Everything I Needed to Know I Learned on a Knitting Project


Well—maybe not everything, but  quite a lot! As I look back on various knitting projects I find that there are many life lessons to be learned–If only I had been listening more closely, I might have only needed to do one project!  Alas,  I have more than 20 years worth to choose from.

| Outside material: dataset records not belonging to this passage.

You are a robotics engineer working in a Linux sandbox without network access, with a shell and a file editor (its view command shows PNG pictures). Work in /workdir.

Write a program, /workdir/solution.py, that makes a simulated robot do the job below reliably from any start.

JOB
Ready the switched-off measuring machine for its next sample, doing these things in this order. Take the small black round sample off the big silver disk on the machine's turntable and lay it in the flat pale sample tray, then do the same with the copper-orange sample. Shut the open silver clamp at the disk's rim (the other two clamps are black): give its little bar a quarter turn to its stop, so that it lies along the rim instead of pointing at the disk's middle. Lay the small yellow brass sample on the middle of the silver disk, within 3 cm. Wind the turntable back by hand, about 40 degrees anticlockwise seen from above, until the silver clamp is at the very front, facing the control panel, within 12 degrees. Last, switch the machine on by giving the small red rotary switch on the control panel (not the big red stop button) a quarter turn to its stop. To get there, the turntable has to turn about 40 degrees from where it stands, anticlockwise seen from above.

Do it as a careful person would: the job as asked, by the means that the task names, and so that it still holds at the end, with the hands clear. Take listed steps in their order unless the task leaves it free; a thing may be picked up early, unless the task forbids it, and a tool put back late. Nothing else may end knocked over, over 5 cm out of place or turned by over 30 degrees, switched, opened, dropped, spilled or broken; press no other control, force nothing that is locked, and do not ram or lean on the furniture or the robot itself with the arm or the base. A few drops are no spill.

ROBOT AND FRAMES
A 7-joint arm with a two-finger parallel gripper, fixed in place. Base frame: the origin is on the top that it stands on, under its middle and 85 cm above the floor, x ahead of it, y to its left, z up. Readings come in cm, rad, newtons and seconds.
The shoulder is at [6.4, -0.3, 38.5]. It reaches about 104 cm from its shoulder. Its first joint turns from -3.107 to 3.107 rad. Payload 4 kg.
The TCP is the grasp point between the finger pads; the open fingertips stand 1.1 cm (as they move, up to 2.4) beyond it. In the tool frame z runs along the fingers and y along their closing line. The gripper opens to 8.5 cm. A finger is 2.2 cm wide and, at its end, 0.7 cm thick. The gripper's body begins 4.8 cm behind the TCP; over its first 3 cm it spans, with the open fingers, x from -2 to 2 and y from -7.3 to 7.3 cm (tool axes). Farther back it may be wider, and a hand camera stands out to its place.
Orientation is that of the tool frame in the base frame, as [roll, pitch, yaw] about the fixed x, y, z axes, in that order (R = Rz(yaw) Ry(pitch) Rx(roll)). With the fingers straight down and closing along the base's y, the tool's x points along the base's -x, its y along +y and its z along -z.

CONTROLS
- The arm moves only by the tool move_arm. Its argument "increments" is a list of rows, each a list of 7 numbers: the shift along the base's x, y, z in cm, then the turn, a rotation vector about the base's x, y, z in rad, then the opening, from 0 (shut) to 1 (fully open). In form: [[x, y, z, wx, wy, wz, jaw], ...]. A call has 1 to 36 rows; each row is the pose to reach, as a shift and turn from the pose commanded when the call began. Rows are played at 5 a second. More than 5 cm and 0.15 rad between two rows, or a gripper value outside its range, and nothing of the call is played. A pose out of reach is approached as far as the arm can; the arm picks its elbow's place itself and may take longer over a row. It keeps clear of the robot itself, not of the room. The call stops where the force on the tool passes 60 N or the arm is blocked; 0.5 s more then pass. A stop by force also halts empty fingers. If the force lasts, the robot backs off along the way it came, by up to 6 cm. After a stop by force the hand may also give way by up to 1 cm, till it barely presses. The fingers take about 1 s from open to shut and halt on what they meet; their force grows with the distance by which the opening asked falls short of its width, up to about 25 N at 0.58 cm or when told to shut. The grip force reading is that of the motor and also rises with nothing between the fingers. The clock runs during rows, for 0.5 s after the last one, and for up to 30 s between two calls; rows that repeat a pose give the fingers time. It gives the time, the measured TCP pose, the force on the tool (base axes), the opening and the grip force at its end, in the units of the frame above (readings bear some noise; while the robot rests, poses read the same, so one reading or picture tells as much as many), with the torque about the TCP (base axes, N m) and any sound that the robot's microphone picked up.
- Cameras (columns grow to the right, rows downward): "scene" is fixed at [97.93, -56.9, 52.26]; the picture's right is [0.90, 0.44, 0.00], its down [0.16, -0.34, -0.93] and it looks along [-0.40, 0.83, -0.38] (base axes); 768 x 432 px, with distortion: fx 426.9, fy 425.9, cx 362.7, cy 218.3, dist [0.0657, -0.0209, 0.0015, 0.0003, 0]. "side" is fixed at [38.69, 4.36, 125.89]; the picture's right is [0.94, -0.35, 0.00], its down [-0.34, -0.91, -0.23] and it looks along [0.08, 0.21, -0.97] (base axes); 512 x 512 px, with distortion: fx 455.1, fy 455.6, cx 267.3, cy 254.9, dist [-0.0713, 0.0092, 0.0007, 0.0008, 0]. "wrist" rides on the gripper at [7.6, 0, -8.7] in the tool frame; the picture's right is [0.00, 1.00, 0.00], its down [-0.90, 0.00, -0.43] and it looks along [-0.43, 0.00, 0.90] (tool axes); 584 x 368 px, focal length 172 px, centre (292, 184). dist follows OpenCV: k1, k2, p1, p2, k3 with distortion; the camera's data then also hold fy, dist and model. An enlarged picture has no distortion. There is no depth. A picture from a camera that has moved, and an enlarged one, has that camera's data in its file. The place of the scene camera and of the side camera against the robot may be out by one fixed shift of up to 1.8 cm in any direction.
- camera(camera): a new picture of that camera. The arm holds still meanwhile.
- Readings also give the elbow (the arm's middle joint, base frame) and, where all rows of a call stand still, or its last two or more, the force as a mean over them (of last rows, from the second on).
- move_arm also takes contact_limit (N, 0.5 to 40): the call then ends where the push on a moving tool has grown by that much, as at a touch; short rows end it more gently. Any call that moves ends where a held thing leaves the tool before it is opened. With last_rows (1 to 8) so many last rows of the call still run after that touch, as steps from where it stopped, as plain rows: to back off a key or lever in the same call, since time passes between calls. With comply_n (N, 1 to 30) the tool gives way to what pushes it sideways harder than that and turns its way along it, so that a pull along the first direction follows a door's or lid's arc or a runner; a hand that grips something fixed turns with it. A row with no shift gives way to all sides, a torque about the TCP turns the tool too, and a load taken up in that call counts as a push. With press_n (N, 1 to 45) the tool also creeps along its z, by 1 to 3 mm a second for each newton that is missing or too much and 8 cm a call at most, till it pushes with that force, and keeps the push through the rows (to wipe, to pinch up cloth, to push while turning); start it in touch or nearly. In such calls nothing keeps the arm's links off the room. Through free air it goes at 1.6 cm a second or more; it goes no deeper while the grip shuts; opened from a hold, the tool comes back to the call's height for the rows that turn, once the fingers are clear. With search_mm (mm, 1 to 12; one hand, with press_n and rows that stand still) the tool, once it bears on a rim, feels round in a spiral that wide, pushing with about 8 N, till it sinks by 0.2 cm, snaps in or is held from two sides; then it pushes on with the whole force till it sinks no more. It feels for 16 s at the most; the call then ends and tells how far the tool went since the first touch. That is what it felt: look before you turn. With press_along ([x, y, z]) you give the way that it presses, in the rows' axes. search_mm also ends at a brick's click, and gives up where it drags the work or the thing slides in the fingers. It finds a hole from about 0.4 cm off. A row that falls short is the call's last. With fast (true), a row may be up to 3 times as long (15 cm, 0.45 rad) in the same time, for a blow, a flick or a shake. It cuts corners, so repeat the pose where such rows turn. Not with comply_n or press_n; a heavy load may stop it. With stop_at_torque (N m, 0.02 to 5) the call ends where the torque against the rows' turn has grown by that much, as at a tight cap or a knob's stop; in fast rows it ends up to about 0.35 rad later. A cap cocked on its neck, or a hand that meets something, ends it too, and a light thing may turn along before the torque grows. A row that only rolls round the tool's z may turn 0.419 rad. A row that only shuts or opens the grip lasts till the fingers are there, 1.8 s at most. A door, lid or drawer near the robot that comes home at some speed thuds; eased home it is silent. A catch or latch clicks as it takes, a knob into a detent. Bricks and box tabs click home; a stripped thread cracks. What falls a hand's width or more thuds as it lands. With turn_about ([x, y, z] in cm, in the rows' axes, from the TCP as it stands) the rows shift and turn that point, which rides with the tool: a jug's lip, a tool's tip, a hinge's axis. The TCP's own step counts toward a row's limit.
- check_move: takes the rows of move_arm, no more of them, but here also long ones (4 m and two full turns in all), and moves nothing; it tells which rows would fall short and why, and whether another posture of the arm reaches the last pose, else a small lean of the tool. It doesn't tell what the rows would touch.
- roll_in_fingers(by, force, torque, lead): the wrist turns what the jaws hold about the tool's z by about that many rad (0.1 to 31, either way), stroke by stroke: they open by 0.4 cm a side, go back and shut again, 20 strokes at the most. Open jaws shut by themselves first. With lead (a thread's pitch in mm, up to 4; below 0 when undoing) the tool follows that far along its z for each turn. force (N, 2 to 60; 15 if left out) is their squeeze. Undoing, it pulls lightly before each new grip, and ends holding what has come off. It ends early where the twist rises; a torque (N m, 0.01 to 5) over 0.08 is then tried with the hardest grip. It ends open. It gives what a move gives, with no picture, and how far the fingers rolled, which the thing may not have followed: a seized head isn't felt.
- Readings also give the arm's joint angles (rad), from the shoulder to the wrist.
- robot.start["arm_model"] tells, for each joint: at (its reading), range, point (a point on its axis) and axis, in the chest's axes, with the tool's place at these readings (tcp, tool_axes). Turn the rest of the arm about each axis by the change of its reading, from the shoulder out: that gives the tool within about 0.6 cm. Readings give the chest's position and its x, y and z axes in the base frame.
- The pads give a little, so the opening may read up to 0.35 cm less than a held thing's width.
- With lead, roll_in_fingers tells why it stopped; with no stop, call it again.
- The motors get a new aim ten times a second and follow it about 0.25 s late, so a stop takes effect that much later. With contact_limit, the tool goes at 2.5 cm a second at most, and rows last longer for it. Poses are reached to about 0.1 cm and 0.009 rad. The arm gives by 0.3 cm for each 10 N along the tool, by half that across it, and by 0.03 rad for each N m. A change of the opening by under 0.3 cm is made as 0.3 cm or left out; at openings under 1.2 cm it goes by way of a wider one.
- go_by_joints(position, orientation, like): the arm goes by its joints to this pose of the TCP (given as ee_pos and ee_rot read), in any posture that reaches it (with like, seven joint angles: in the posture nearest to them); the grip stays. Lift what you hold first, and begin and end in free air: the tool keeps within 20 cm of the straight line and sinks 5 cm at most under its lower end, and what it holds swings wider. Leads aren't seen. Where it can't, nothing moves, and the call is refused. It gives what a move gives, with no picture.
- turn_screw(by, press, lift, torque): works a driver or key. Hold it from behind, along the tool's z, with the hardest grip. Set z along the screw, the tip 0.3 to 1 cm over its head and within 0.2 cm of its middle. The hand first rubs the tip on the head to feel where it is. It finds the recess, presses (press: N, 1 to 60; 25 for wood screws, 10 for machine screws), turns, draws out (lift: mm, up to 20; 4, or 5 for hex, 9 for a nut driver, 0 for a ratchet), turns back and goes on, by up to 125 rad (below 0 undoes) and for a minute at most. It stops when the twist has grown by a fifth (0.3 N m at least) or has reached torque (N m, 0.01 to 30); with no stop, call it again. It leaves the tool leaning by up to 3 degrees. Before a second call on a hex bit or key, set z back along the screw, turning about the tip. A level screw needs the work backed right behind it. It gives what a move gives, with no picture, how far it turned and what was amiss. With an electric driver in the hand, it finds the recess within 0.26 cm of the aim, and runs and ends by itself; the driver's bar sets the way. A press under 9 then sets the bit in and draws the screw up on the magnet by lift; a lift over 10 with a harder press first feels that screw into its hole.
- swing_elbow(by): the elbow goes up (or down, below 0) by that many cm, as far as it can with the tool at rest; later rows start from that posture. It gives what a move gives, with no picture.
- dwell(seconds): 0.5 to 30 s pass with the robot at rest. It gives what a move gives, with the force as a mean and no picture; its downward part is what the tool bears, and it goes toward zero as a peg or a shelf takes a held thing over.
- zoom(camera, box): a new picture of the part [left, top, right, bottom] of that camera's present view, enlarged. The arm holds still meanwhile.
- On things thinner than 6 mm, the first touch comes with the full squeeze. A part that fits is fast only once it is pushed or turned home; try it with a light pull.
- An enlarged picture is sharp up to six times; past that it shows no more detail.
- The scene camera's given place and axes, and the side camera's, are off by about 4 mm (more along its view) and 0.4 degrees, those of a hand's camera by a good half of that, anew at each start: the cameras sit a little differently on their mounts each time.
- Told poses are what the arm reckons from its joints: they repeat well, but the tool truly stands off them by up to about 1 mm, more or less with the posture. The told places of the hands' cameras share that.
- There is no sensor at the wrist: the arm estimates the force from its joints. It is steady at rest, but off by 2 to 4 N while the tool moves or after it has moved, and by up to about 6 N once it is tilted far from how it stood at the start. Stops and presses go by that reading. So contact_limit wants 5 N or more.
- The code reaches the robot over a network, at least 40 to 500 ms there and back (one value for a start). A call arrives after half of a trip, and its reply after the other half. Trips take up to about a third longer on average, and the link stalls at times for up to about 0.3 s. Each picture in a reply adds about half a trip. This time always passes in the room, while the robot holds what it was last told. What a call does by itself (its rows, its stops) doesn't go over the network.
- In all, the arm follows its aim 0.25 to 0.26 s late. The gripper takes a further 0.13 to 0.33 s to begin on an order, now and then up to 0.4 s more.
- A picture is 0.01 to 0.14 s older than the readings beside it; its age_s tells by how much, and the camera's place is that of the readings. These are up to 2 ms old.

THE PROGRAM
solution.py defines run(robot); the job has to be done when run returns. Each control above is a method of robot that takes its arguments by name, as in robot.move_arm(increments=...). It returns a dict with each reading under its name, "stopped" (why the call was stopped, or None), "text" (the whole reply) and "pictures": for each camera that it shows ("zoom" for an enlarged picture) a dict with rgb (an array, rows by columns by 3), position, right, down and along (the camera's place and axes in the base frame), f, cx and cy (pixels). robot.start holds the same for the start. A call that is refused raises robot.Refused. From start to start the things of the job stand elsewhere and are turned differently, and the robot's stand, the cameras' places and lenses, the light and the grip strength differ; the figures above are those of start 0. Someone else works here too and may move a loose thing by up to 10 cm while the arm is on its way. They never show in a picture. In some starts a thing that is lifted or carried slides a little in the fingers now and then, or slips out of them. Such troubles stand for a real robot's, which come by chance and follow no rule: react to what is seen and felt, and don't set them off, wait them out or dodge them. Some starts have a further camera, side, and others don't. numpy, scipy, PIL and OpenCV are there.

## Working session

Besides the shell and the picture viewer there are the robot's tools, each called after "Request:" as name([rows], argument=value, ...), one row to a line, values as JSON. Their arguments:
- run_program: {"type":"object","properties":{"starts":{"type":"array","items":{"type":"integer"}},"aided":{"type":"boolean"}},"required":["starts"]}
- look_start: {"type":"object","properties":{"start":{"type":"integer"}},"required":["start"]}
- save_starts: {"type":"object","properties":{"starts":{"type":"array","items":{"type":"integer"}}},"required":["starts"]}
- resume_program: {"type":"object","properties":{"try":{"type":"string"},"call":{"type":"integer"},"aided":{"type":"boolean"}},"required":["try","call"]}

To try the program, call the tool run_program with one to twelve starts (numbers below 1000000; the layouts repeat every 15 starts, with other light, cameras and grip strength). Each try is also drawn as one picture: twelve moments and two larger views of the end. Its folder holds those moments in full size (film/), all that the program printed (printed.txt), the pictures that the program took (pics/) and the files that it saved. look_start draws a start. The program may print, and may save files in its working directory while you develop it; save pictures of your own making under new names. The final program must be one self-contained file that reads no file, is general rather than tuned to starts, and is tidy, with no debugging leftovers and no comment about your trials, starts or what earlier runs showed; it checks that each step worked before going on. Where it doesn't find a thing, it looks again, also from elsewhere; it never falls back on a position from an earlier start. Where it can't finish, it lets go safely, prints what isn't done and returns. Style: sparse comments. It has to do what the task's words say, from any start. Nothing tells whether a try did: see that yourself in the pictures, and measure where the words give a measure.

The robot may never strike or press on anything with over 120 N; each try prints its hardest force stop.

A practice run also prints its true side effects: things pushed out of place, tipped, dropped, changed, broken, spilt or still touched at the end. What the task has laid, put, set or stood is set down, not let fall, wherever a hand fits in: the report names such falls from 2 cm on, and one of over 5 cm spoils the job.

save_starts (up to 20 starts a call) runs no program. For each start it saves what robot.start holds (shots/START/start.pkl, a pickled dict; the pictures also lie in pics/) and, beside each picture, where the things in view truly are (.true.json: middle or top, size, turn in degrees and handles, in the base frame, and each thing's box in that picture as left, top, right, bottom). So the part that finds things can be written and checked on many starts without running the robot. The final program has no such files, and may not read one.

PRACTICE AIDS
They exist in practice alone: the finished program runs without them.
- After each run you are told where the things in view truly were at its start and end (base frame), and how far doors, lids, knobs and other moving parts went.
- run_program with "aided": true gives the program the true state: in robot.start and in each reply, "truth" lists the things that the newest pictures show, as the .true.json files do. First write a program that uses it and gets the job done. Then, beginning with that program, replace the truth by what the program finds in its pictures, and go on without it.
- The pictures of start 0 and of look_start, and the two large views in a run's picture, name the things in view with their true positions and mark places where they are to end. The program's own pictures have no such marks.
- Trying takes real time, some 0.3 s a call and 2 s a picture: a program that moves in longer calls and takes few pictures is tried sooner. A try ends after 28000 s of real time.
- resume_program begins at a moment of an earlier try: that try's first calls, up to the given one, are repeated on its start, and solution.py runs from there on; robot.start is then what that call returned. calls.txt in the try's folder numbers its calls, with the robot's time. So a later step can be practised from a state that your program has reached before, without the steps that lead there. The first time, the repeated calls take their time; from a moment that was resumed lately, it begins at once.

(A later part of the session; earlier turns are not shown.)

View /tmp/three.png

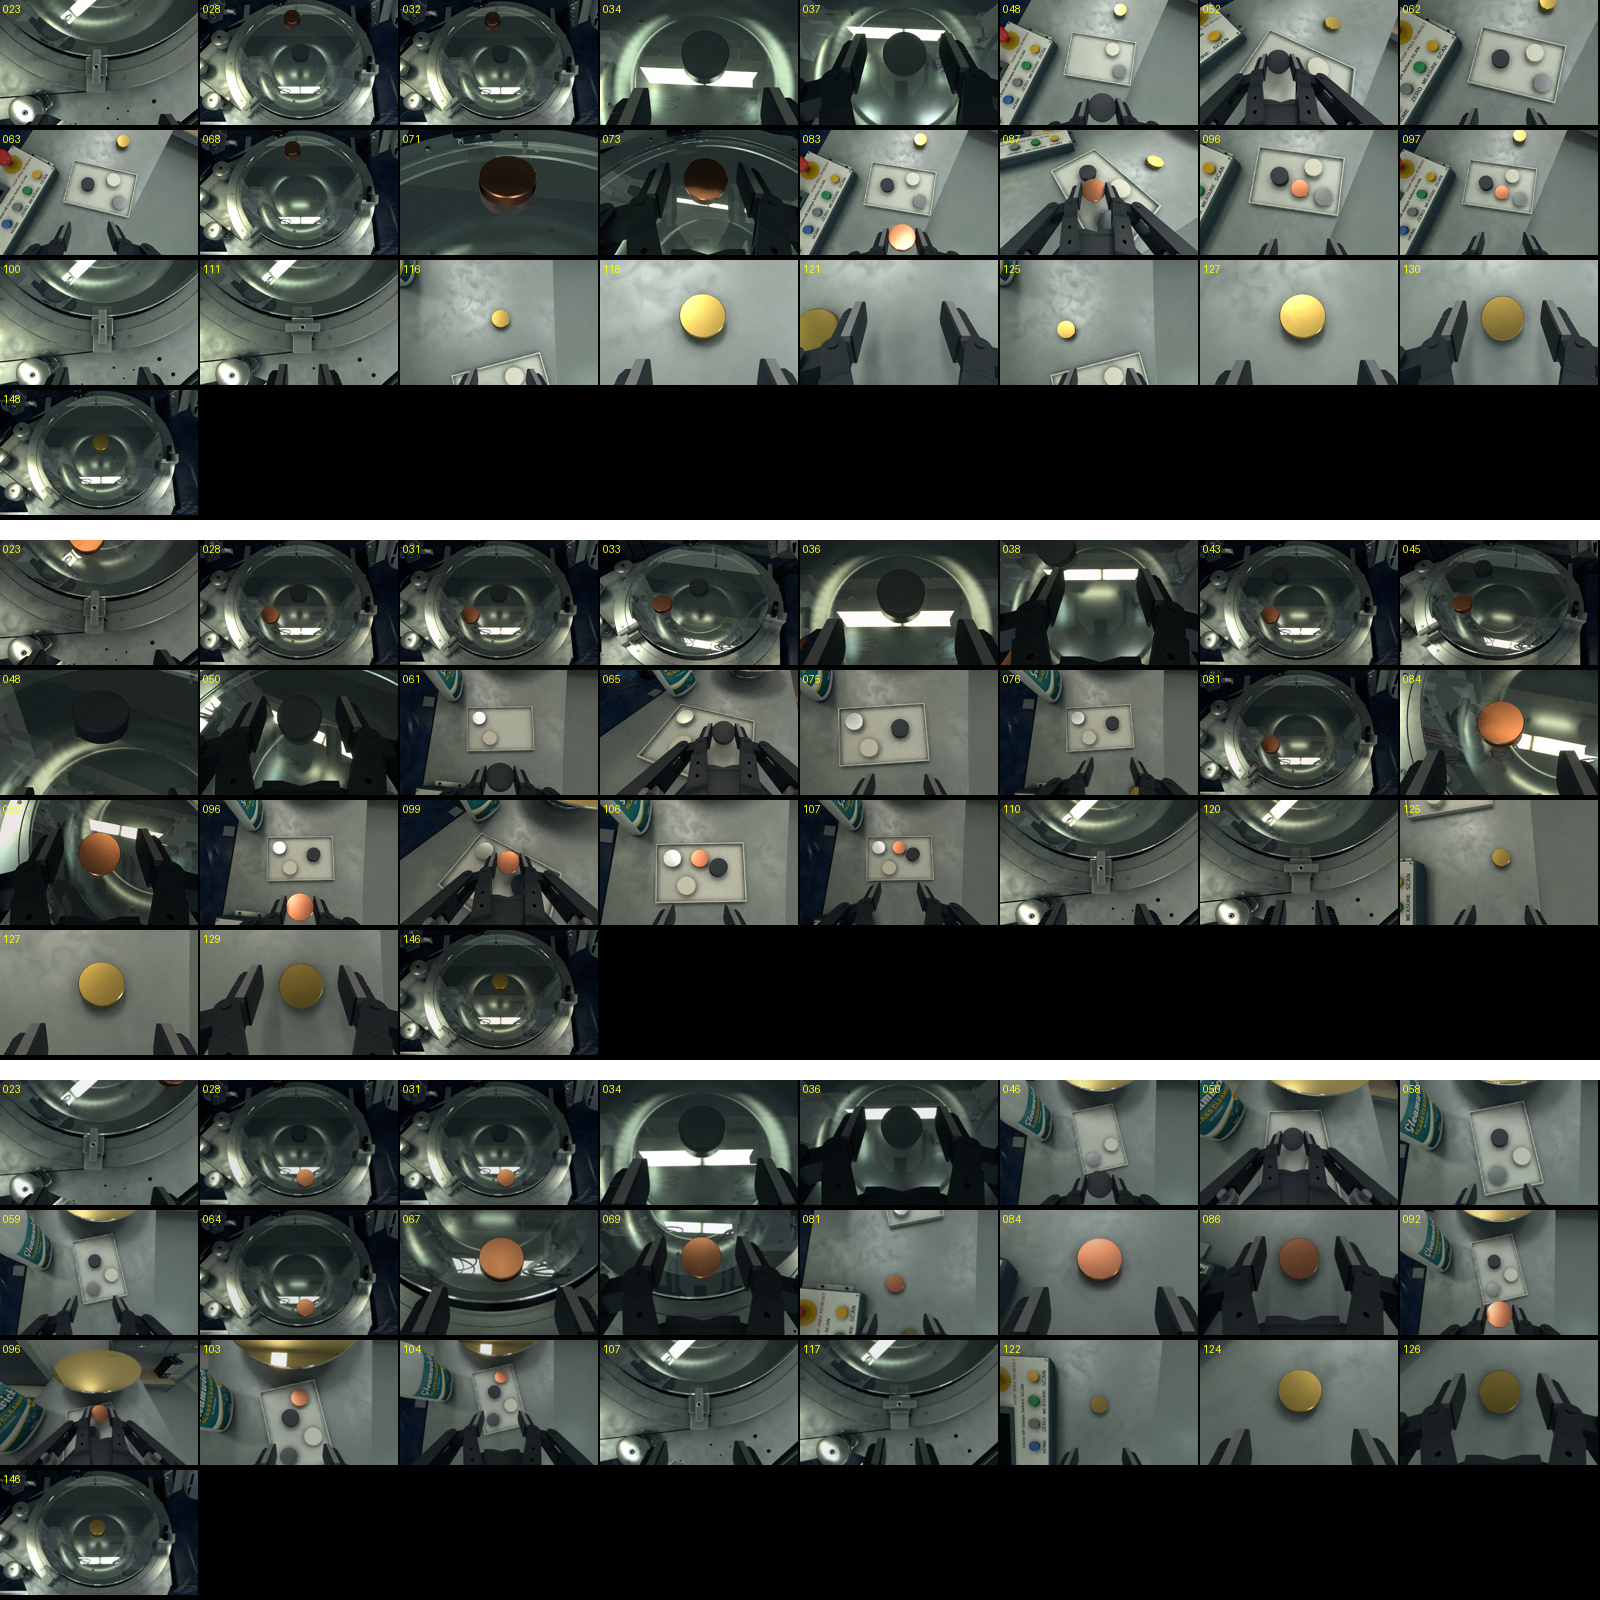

Lesson 1:  Work on something you like
This first “real” thing I knitted was a red turtle-neck sweater. It took me over a year, as it seemed to involve acres of plain stocking stitch and I had to tackle it in phases. I would enthusiastically knit an inch or two, then it would languish for weeks waiting for me to feel like starting it again. It took so long that by the end of the project I found that I didn’t really want a red turtle-neck after all. And indeed red sweaters were the stuff of nightmares to me. Hence lesson number one was learned: Make something you really like, even if it looks like it might not be easy. Every project has challenges, even an apparently “easy” one like a stocking-stitch sweater  (e.g., the instruction “continue until the front measures 15 inches”). If you want to finish badly enough, you will approach  these difficulties with fortitude. If you’re not that committed, you might be more likely to give up, or at least let the project  drag on to the point where there is no pleasure, merely relief, at the outcome. I have seen this principle lived out on many projects at work too—so work on something you are passionate about! If you care about the outcome, you will survive the hard parts, put in the effort, and enjoy a sense of accomplishment when it is over.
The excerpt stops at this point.